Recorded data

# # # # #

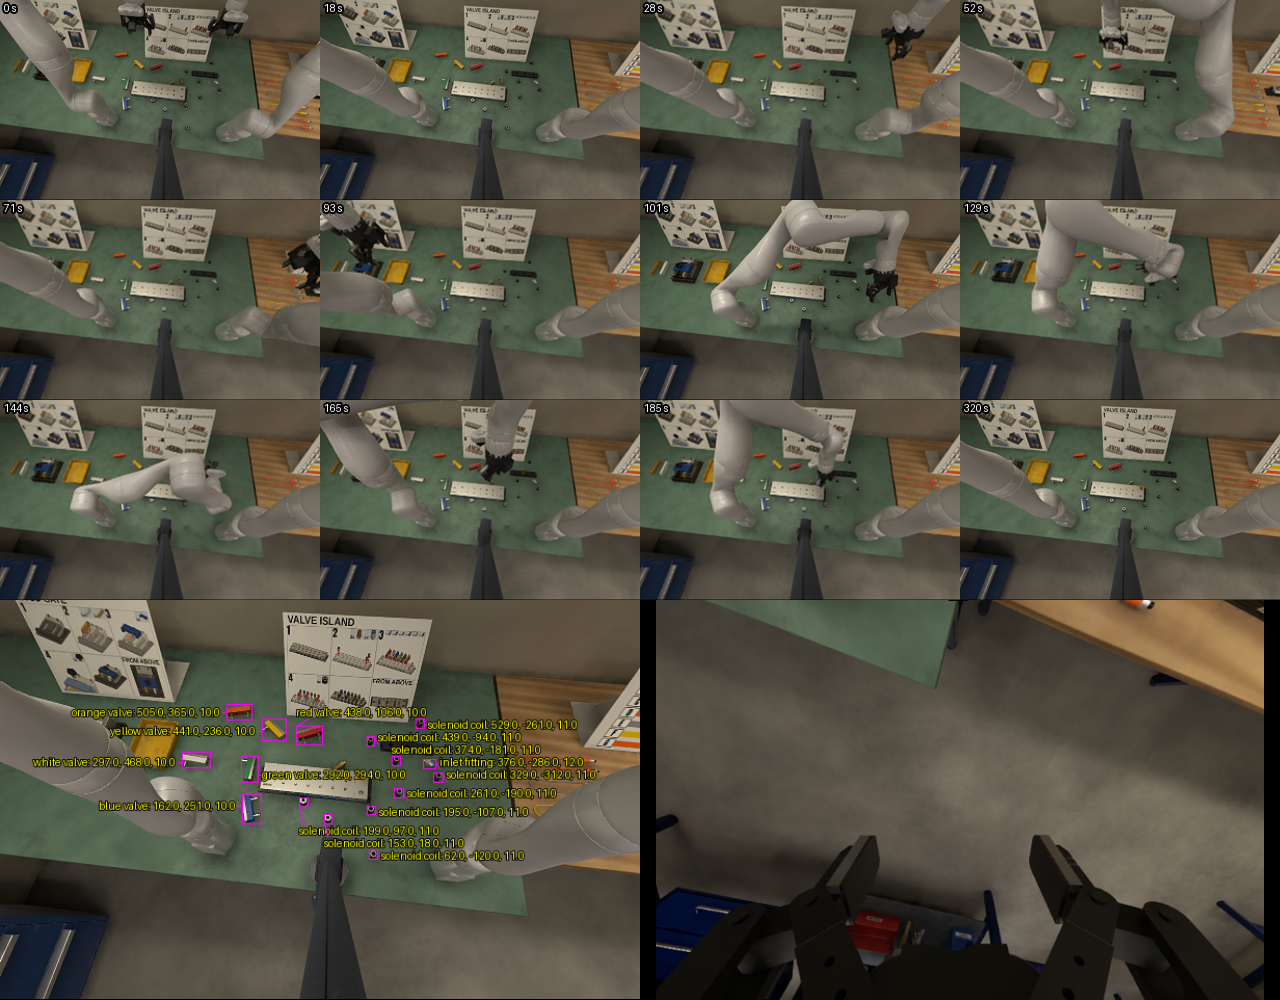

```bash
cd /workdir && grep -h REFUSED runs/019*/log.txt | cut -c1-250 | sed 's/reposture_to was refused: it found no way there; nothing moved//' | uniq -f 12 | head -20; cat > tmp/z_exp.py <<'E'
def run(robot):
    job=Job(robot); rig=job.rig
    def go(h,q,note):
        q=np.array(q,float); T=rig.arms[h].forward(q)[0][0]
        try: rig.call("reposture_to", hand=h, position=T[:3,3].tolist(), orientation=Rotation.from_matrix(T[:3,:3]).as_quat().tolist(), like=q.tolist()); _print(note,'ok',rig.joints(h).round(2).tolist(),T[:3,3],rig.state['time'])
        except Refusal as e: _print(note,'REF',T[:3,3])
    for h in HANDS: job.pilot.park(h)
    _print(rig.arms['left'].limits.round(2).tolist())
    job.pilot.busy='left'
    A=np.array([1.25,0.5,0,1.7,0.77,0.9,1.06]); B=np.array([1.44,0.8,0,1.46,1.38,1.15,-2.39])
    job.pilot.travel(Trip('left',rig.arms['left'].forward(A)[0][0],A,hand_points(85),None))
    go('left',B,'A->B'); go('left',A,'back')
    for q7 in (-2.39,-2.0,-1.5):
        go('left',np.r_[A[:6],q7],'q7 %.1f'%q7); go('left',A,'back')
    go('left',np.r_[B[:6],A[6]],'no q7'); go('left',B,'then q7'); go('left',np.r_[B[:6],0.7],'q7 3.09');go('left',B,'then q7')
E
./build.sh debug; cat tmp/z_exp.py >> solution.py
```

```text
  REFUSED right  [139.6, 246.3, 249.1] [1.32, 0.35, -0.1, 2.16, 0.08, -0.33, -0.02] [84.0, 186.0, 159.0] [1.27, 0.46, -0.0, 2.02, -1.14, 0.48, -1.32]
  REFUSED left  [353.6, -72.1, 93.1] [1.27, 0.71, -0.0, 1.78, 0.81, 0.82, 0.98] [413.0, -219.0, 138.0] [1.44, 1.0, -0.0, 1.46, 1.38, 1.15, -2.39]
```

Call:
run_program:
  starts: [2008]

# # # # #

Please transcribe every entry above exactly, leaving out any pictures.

```bash
cd /workdir && grep -h REFUSED runs/019*/log.txt | cut -c1-250 | sed 's/reposture_to was refused: it found no way there; nothing moved//' | uniq -f 12 | head -20; cat > tmp/z_exp.py <<'E'
def run(robot):
    job=Job(robot); rig=job.rig
    def go(h,q,note):
        q=np.array(q,float); T=rig.arms[h].forward(q)[0][0]
        try: rig.call("reposture_to", hand=h, position=T[:3,3].tolist(), orientation=Rotation.from_matrix(T[:3,:3]).as_quat().tolist(), like=q.tolist()); _print(note,'ok',rig.joints(h).round(2).tolist(),T[:3,3],rig.state['time'])
        except Refusal as e: _print(note,'REF',T[:3,3])
    for h in HANDS: job.pilot.park(h)
    _print(rig.arms['left'].limits.round(2).tolist())
    job.pilot.busy='left'
    A=np.array([1.25,0.5,0,1.7,0.77,0.9,1.06]); B=np.array([1.44,0.8,0,1.46,1.38,1.15,-2.39])
    job.pilot.travel(Trip('left',rig.arms['left'].forward(A)[0][0],A,hand_points(85),None))
    go('left',B,'A->B'); go('left',A,'back')
    for q7 in (-2.39,-2.0,-1.5):
        go('left',np.r_[A[:6],q7],'q7 %.1f'%q7); go('left',A,'back')
    go('left',np.r_[B[:6],A[6]],'no q7'); go('left',B,'then q7'); go('left',np.r_[B[:6],0.7],'q7 3.09');go('left',B,'then q7')
E
./build.sh debug; cat tmp/z_exp.py >> solution.py
```

```text
  REFUSED right  [139.6, 246.3, 249.1] [1.32, 0.35, -0.1, 2.16, 0.08, -0.33, -0.02] [84.0, 186.0, 159.0] [1.27, 0.46, -0.0, 2.02, -1.14, 0.48, -1.32]
  REFUSED left  [353.6, -72.1, 93.1] [1.27, 0.71, -0.0, 1.78, 0.81, 0.82, 0.98] [413.0, -219.0, 138.0] [1.44, 1.0, -0.0, 1.46, 1.38, 1.15, -2.39]
```

Call:
run_program:
  starts: [2008]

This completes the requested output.